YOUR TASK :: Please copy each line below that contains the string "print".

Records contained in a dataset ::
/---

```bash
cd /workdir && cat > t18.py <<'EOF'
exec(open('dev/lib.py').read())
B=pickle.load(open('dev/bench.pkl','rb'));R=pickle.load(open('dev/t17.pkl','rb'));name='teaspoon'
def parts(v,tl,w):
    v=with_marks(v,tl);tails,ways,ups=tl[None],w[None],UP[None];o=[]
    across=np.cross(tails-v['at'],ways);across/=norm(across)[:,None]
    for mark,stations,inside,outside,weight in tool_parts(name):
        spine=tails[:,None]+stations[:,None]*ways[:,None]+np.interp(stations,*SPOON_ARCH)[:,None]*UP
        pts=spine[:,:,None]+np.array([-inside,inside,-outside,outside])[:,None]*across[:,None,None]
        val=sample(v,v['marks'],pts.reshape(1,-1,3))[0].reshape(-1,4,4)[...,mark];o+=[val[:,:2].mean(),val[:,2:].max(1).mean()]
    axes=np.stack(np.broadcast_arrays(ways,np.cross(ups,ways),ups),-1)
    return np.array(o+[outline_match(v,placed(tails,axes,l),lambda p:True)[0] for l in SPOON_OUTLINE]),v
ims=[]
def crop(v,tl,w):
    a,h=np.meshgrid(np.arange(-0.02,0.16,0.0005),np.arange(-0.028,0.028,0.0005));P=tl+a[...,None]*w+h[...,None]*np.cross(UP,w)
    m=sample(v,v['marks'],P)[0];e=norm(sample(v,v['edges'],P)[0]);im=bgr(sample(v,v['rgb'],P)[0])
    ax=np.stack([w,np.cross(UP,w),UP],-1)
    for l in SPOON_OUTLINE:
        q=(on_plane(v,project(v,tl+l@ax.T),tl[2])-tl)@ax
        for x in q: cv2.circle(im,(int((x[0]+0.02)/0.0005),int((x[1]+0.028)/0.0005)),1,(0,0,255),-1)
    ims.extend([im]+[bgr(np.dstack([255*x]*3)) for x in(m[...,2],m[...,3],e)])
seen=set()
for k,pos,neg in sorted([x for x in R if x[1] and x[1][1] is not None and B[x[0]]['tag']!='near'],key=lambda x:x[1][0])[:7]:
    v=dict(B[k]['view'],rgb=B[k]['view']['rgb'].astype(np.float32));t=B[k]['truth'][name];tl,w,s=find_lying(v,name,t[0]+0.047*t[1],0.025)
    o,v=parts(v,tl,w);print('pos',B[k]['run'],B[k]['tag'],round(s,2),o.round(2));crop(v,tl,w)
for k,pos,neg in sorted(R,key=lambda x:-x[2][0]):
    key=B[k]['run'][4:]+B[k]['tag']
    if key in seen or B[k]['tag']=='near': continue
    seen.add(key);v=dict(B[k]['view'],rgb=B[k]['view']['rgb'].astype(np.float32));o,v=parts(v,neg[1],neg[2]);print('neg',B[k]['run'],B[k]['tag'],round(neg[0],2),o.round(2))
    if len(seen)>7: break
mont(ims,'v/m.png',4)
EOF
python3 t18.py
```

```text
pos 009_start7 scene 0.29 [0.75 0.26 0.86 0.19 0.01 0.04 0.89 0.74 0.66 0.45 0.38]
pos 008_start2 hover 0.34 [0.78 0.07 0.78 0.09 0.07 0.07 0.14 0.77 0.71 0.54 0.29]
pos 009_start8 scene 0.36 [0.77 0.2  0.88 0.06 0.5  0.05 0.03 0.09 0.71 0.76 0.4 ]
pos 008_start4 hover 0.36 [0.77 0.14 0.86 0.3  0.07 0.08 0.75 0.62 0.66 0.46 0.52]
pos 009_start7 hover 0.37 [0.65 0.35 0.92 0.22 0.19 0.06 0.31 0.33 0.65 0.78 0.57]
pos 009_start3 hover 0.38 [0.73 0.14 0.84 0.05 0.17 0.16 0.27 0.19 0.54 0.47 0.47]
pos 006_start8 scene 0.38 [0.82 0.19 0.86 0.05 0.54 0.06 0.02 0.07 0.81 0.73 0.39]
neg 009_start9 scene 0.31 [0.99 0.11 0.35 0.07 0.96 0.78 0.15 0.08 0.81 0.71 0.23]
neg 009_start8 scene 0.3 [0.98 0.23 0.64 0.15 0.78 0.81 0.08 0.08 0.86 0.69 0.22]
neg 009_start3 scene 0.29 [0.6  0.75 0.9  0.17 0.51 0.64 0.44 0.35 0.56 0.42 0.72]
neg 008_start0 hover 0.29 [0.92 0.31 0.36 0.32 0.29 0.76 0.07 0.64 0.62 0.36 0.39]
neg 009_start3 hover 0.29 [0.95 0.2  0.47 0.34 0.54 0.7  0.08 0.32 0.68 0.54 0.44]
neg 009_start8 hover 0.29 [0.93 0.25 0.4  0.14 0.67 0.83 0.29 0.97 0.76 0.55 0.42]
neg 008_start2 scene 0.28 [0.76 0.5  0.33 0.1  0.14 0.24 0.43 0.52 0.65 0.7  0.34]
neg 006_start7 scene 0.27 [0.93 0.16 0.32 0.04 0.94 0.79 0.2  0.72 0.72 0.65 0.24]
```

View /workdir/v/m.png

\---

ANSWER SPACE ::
    o,v=parts(v,tl,w);print('pos',B[k]['run'],B[k]['tag'],round(s,2),o.round(2));crop(v,tl,w)
    seen.add(key);v=dict(B[k]['view'],rgb=B[k]['view']['rgb'].astype(np.float32));o,v=parts(v,neg[1],neg[2]);print('neg',B[k]['run'],B[k]['tag'],round(neg[0],2),o.round(2))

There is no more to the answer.